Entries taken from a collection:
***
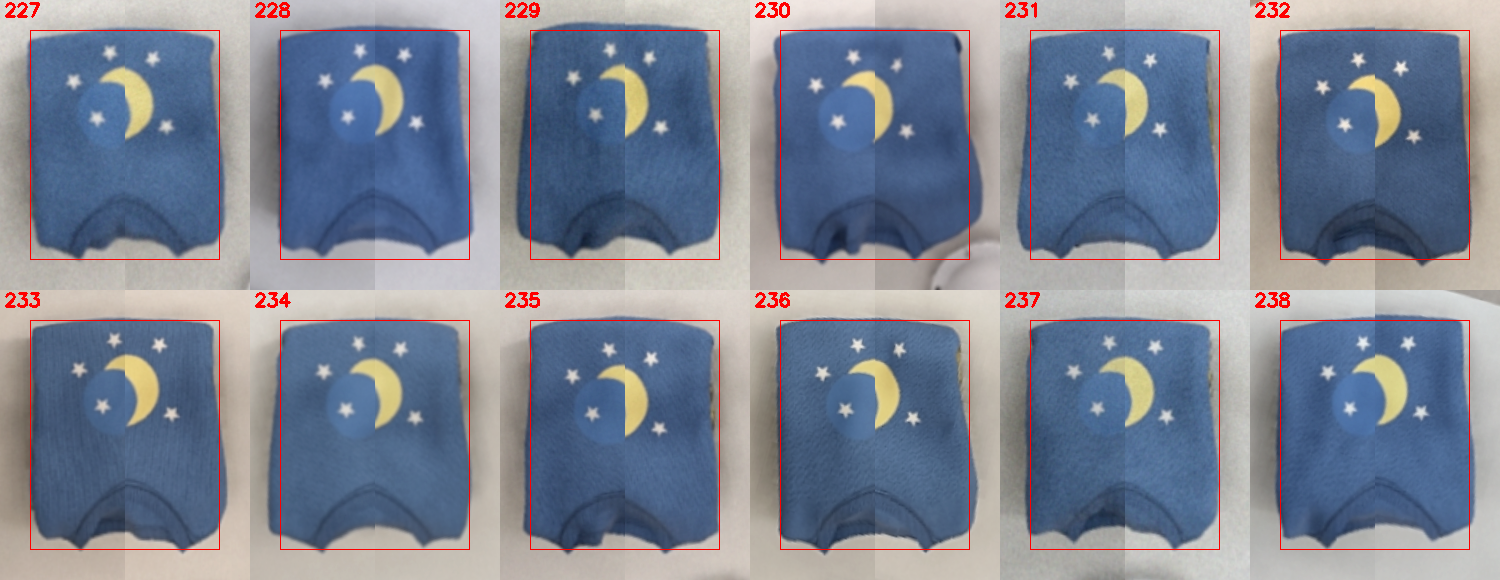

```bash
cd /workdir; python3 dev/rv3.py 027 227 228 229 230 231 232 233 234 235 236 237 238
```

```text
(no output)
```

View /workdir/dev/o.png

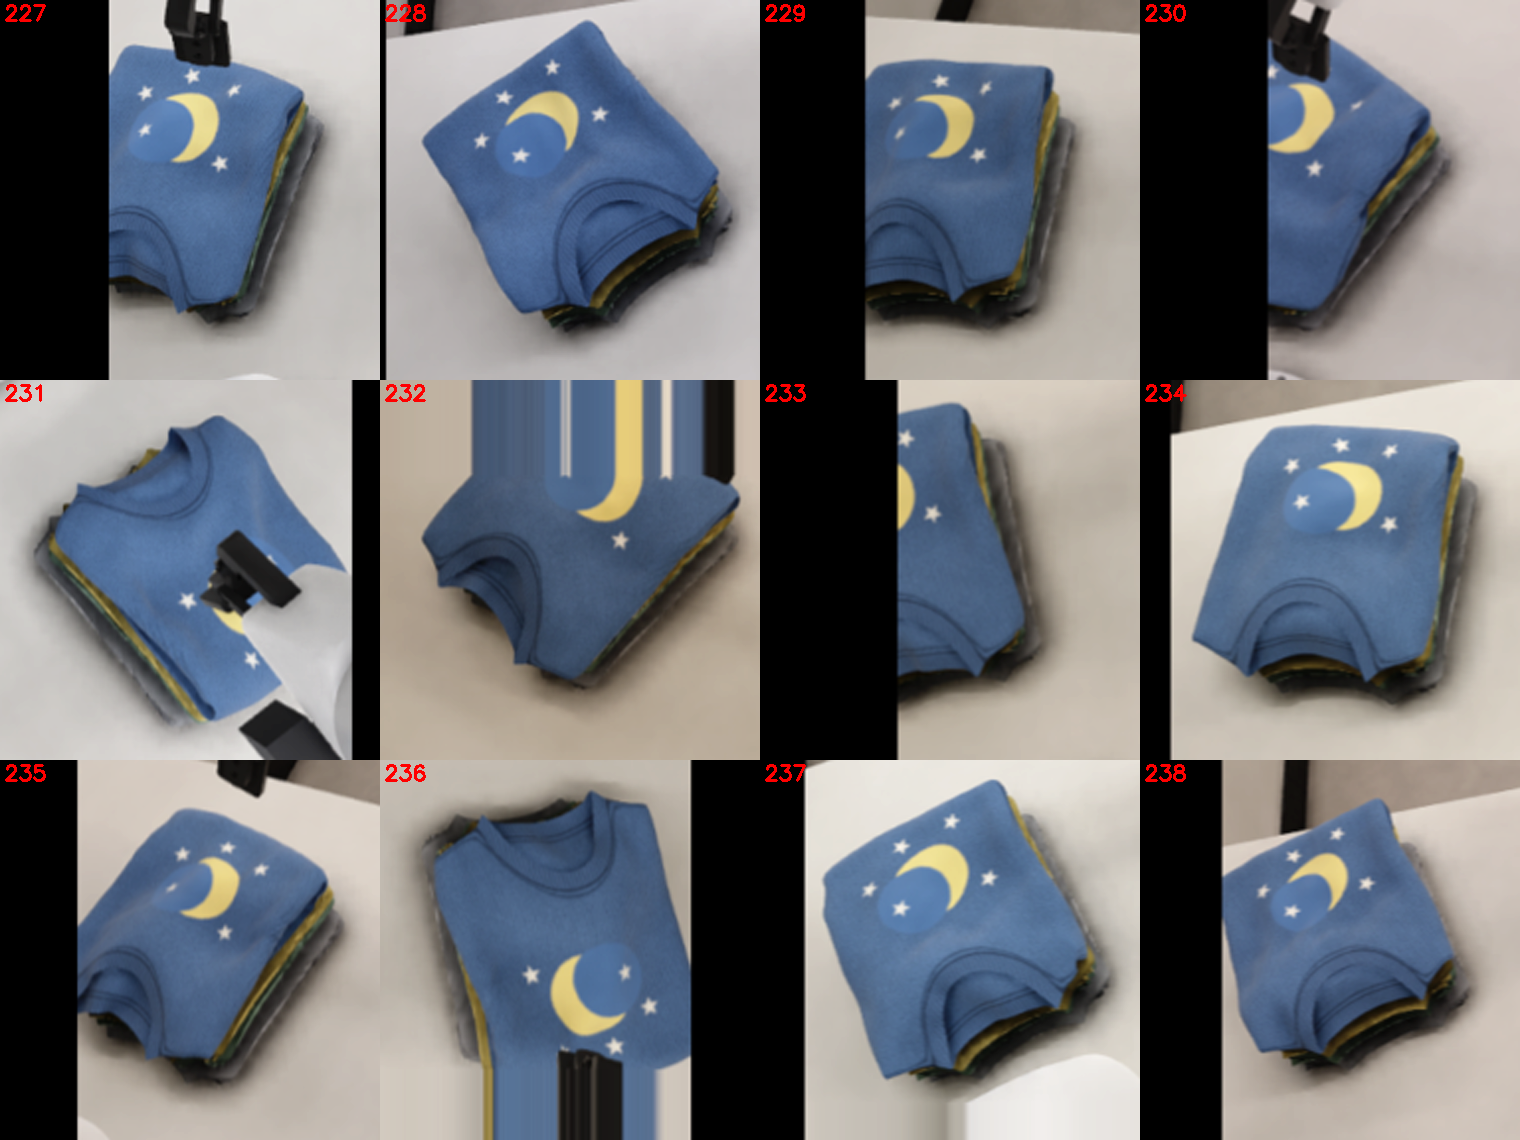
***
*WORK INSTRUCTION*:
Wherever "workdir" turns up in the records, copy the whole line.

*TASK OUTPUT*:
cd /workdir; python3 dev/rv3.py 027 227 228 229 230 231 232 233 234 235 236 237 238
View /workdir/dev/o.png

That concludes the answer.